В жизни, о которой я писал, люди работали тяжело. Их жизнь, что я раньше не знал, была нелегкой, и они жили ею всегда – с рождения до смерти. Теперь я работал и жил наравне с ними, только труднее от неумения и непривычки. Мне, однако, было лучше: у них, кроме той жизни, ничего не было, у меня же были скошенные строчки в ученической тетрадке, что я писал по ночам в душной, задымленной сгоревшим углем кочегарке.

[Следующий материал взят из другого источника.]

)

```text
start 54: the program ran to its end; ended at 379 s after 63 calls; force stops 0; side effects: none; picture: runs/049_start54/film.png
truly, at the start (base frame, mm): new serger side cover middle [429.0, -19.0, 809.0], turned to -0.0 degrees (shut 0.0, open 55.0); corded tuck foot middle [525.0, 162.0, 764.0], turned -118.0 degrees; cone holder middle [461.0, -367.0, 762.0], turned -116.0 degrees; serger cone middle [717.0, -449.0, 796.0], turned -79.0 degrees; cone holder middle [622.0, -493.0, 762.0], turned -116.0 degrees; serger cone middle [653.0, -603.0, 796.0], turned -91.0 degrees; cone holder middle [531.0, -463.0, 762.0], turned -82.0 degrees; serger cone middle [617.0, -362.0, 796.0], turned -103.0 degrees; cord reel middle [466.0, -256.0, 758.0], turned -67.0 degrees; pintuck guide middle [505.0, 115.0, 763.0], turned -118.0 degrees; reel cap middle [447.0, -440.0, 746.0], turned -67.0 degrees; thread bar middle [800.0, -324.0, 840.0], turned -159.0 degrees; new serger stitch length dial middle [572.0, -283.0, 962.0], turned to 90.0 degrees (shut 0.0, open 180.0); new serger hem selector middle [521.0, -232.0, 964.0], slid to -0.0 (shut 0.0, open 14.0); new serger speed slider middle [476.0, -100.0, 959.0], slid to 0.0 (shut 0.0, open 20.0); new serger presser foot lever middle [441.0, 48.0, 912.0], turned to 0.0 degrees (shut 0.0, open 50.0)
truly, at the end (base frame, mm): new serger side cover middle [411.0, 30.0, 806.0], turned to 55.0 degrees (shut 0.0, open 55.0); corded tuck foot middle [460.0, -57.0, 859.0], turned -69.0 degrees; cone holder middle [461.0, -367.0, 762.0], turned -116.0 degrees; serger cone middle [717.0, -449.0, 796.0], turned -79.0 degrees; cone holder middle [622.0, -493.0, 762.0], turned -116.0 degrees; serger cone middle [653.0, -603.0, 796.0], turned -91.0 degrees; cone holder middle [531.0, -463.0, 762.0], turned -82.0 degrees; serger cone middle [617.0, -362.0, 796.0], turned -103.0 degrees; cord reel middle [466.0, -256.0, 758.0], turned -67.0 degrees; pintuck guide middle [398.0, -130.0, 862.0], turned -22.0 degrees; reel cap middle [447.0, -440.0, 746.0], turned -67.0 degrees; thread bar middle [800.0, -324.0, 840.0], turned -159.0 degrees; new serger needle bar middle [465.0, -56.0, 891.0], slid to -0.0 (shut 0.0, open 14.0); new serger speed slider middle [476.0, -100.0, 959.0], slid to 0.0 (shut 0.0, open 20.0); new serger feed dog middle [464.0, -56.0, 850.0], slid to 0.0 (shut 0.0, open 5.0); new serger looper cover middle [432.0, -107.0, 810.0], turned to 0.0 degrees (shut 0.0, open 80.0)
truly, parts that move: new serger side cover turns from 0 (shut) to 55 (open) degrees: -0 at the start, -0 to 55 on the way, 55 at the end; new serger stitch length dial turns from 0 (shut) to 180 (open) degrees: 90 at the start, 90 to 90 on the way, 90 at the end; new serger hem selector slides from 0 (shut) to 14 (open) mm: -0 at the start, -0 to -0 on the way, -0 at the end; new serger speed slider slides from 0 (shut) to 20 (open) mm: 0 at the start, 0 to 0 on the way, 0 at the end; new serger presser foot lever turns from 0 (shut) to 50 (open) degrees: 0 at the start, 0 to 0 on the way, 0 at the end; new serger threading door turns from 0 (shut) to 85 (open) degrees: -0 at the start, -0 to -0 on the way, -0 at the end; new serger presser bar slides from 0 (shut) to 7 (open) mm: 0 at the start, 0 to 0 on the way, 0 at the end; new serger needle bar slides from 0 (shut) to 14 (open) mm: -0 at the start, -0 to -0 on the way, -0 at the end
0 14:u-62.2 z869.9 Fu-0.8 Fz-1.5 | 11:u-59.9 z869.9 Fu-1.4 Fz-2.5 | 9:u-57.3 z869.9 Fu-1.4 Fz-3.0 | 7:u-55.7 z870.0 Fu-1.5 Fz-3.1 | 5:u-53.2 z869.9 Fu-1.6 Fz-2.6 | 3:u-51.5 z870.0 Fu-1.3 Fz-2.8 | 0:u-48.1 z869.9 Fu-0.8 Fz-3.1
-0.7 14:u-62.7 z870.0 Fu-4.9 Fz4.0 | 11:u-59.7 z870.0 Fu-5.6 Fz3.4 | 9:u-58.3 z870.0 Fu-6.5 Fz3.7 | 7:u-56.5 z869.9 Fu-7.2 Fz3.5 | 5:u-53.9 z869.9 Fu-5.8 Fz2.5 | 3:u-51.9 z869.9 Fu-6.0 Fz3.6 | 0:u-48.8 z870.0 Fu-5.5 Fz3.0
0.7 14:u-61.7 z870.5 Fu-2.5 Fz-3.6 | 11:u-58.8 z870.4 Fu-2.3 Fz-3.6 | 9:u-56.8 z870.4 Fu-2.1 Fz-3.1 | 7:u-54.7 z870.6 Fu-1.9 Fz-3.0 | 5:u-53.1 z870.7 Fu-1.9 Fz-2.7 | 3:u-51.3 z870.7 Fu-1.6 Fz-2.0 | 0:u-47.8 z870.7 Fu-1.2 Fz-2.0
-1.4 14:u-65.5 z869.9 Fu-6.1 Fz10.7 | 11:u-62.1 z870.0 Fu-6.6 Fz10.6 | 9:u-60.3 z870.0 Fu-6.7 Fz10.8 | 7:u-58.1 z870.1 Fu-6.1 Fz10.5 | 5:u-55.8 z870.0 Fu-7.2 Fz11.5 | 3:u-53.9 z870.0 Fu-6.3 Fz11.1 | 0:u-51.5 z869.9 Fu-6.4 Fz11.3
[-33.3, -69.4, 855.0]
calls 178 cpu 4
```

Ел я плохо: ленился, да и не умел готовить, получалось на ходу, всухомятку. В сочетании с работой, на которой я постоянно носил тяжести, это не могло хорошо кончиться.

И не кончилось.

Сон оборвался разом, но еще долго стоял туманом в мозгу. Сознание цеплялось за обрывки неявья, словно не хотело верить, что сон кончился и вот она – жизнь.

Боль пришла вначале сквозь пелену сна, а потом явственнее, живее, проявилась, как переводная картинка. Ударила жгучим жалом и рассыпалась тысячью огней по желудку. Я проснулся и понял, что умираю: темнота, и кто-то выжигает кишки внутри.

Боль собралась слева и дырявила в подреберье.

В избе стояла плотная тьма, и лишь мыши торопко бегали под досками пола да сверчок пиликал свое унылое за печью. В темноте было слышно, как на рукомойнике сворачиваются капли и гулко падают в таз.

Боль зажглась вновь, прожгла насквозь, и я перестал чувствовать – слышать, видеть. “Сейчас пройдет, – шептал я себе, – так долго болеть не может. Она сама так долго не выдержит”.